女性は心臓移植を受ける確率が低いものの、移植後の生存率が高い傾向にある

女性は心臓移植を受ける確率が低いものの、移植後の生存率が高い傾向にある

女性は心臓移植を受ける割合が低いが、移植後の生存率は高い

大規模な都市部の医療センターのデータによると、女性の心臓移植率は男性よりも著しく低いものの、移植後の生存率は女性の方が高いことが示されました。この研究結果は、Augusta UniversityのLauren M. Kim氏によってHeart Failure Society of America (HFSA) 2025 Annual Scientific Meetingのポスターセッションで発表されました。

研究の背景と目的

Kim氏によると、2012年から2022年の期間で全国的な心臓移植人口は顕著に増加しています。

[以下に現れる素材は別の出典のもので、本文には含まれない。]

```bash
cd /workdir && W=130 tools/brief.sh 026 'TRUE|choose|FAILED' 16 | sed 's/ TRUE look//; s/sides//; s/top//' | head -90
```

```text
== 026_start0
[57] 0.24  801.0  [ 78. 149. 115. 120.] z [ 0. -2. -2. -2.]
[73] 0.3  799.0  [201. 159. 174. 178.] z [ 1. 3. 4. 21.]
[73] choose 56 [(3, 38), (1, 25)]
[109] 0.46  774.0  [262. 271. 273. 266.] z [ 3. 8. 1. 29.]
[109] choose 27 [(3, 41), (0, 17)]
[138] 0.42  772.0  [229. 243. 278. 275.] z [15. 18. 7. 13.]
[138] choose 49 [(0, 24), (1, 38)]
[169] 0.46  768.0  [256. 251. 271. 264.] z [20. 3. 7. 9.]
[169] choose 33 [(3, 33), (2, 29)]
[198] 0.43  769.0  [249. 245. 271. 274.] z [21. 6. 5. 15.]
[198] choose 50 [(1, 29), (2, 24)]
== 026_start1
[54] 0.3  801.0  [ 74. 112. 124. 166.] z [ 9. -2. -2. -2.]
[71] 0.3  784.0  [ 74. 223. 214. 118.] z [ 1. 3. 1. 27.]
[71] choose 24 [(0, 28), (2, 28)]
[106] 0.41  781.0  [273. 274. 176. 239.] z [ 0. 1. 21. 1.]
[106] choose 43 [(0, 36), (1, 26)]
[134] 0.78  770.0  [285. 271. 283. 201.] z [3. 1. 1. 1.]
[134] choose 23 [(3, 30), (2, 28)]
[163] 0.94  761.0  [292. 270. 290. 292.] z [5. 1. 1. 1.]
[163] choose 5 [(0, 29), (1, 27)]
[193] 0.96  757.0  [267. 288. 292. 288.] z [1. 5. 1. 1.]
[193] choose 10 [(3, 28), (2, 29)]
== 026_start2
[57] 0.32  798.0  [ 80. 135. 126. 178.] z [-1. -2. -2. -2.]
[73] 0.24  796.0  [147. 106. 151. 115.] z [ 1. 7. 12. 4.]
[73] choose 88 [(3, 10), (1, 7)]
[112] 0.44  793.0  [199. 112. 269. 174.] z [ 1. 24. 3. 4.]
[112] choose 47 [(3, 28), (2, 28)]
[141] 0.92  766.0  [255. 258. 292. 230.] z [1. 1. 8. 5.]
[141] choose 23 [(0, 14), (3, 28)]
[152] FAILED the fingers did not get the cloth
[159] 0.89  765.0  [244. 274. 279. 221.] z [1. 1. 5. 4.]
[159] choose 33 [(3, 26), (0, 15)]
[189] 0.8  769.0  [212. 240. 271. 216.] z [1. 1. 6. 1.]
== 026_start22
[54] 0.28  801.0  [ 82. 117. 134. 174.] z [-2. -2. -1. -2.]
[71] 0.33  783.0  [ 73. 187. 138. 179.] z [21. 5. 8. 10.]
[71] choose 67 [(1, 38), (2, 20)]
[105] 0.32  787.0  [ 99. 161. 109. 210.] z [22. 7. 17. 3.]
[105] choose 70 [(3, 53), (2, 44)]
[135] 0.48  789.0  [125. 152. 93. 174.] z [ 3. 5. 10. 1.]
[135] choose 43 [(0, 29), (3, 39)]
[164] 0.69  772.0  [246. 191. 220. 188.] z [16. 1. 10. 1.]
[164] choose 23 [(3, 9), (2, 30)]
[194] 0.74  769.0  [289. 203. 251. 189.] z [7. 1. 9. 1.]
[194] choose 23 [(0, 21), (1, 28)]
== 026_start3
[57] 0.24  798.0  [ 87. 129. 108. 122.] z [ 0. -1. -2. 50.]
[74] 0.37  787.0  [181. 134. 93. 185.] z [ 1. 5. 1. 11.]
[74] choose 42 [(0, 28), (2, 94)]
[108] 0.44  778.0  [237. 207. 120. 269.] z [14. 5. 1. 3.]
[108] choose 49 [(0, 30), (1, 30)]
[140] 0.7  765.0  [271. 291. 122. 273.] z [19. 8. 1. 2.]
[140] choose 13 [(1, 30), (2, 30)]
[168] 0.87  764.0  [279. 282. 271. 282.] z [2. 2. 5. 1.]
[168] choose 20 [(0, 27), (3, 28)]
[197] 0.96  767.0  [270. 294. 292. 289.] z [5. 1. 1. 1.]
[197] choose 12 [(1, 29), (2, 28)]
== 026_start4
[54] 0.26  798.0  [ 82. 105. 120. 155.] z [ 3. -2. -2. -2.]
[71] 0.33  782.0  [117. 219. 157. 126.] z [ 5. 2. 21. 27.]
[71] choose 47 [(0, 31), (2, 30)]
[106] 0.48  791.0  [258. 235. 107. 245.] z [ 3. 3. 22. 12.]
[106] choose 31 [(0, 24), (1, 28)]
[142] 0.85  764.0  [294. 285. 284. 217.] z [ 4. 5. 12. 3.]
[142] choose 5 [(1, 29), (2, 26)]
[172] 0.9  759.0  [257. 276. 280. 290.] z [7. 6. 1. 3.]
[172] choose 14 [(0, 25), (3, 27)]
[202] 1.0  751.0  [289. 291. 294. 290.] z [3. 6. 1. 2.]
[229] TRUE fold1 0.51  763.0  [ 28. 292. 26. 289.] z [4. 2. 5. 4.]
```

この期間中、黒人(19.7%から27%)、ヒスパニック(7.9%から11.2%)の人口、および18〜34歳(10.9%から12.5%)と65歳以上(17.8%から20.3%)の年齢層で心臓移植率が増加しました。しかし、女性の心臓移植率は27.7%から26.9%と変化がなかったことが、この研究のきっかけとなりました。Kim氏は、歴史的に男女間の違いが「医療におけるテーマ」であったと述べ、この原因を調査する必要性を感じました。

研究方法

本研究は、2012年から2024年にかけて大規模な都市部のコミュニティセンターで心臓移植を受けた患者を対象としたレトロスペクティブ分析です。研究者らは、レシピエントの年齢、性別、BMI、人種、入院期間、虚血時間リスクカテゴリー、United Network for Organ Sharing (UNOS) の配分システム、移植後の体外式膜型人工肺(ECMO)使用など、多くの変数を調整しました。主要評価項目は生存率、入院期間、および再入院率でした。

主要な研究結果

  • 心臓移植を受けた285人の患者のうち、72%が男性でした。
  • 移植後、女性は1年(92.2% vs 89.3%)および2年(90% vs 83.9%)の両方で男性よりも良好な転帰を示しました。
  • 男性は死亡率が高い傾向にありました(ハザード比1.89; 95% CI, 0.88-4.04)。
  • 研究者らによると、これらの結果は過去の報告や全国的な傾向とある程度一致していますが、このセンターの女性の移植後生存率は全国データよりも高いと指摘しています。

専門家の見解と考察

Columbia University Irving Medical CenterのErsilia M. DeFilippis医師は、女性が高度な治療に紹介されることが少なく、しばしば病気の進行した段階で評価を受けることが多いと述べています。DeFilippis医師は、この研究で女性に見られた良好な転帰は、女性が移植リストに載るために「より高い基準」で選別されている可能性(セレクションバイアス)を反映しているかもしれないと示唆しました。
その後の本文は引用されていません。